Duisburg Skulptur als Schriftzeichnung und Sound

Duisburg · "Missing Sculpture", fehlende Skulptur, heißt die Arbeit von Danica Dakic im Lehmbruck-Museum.

 Mit Knochenleim und Pigmenten wurden die Zitate aus Beuys-Rede vom Januar 1986 auf den Museumsboden geschrieben.

Mit Knochenleim und Pigmenten wurden die Zitate aus Beuys-Rede vom Januar 1986 auf den Museumsboden geschrieben.

Foto: egbert trogemann

"Da fehlt doch was!" Kulturdezernent Thomas Krützberg eröffnete gestern im Lehmbruck-Museum mit diesem Ausruf die Pressekonferenz zur Ausstellung "Missing Sculpture" von Danica Dakic. Wobei man sich fragen kann, ob dieser Beitrag zur seit drei Jahren laufenden Reihe "Sculpture 21st". bei der es um besonders beachtenswerte Positionen der Gegenwartsbildhauerei geht, wirklich als "Ausstellung" zu bezeichnen ist.

Danica Dakic präsentiert nämlich in ihrer eigens für das Lehmbruck-Museum gestalteten Arbeit keineswegs ein dreidimensionales Werk, das man stellen oder hängen könnte. Ihre "fehlende Skulptur" (so der ins Deutsche übersetzte Titel) ist eine weit geschwungene Bodenzeichnung, die aus lauter Satzfetzen besteht. Diese Fragmente sind allesamt Zitate aus Joseph Beuys' Dankesrede zur Verleihung des Lehmbruck-Preises, gehalten am 12. Januar 1986, wenige Tage vor dem Tod des Künstlers am 23. Januar.

Zu dieser geschriebenen Bodenzeichnung gehört eine ziemlich lautstarke, 15-minütige Soundinstallation, bei der zum einen ein professioneller Sprecher Zitate aus Lehmbruck-Briefen vorträgt und bei der zum anderen höchst unterschiedliche Besucher des Lehmbruck-Museums in kurzen Gesprächsmitschnitten zu Wort kommen, um über Kunst und das Leben zu sprechen.

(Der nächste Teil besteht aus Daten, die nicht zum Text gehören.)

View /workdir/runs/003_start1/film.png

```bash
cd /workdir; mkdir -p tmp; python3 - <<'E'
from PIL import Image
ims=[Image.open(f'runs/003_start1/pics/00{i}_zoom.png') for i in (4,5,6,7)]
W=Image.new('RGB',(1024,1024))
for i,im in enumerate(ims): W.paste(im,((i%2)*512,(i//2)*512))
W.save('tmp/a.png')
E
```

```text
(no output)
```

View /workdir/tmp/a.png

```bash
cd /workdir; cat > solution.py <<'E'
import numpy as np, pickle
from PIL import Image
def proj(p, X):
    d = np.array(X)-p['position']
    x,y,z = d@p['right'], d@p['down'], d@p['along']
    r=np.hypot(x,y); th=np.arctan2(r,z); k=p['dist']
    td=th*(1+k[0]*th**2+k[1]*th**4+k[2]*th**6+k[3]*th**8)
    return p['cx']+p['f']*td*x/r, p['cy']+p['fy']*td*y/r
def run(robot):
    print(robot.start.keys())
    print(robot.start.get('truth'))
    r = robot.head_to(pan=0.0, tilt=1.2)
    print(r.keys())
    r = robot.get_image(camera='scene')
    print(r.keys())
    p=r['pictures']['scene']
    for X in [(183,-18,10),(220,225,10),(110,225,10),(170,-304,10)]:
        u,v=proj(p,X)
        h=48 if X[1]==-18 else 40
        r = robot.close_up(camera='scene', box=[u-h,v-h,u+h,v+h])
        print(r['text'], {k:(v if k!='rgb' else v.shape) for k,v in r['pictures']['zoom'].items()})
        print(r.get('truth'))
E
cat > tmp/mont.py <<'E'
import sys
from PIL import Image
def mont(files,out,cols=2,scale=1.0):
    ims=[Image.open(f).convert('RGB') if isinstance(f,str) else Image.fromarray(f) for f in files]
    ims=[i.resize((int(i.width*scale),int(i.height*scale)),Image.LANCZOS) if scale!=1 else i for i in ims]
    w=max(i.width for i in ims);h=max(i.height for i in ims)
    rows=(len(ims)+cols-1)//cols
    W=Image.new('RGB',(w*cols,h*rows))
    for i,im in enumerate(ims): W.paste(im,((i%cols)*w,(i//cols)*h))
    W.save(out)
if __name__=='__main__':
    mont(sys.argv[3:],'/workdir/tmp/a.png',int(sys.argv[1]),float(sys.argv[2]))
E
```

Danica Dakic hat sich eingehend mit der Geschichte des Lehmbruck-Museums, mit dem Namengeber Wilhelm Lehmbruck und mit Joseph Beuys beschäftigt, der in seiner vermächtnishaften Rede Lehmbruck als seinen "Lehrer" bezeichnet hatte. Beuys' Aussage, dass "alles Skulptur ist", habe sie zu ihrem Beitrag inspiriert, sagte die Künstlerin gestern im Pressegespräch. Danica Dakic: "Ich sehe die Arbeit in einer Generationenfolge. Es geht darum, wie sich das Konzept von Beuys' Sozialer Plastik im 21. Jahrhundert weiterdenken lässt."

Einfach hat es sich die international renommierte Künstlerin nicht gemacht. Die Beuys-Zitate hat sie nicht einfach auf den Boden der leergeräumten Glashalle des Museums geschrieben, vielmehr hat sie Buchstabe für Buchstabe mit Knochenleim und Pigmenten mühsam aufgebracht, wobei das Schriftbild von oben wie ein florales Muster wirkt. Knochenleim war übrigens ein Werkstoff, den auch Beuys, der Naturmaterialien bevorzugte, mehrmals verwendet hat.

Die Museumsbesucher werden angehalten, ihren Weg in den Zwischenräumen der Schrift, gewissermaßen zwischen den Zeilen, zu suchen, um die aus Worten bestehende Bodenzeichnung nicht zu zerstören. "Zwischen Materiellem und Immateriellem, zwischen Stimme und Schrift, zwischen den Spuren am Boden und den Klangwelten im Raum": so umschreibt Kuratorin Ronja Friedrich die "Missing Sculpture" von Danica Dakic.

Als Problem bleibt, dass die Entstehung interessanter als die nun präsentierte Arbeit ist. Gerade deshalb sind die Ausstellungseröffnung am heutigen Donnerstag, 19 Uhr, und das Künstlergespräch am Donnerstag, 2. März, ebenfalls 19 Uhr, besonders zu empfehlen, da die Künstlerin, die in Düsseldorf lebt, dabei anwesend ist. (Ausstellung bis 19. März.)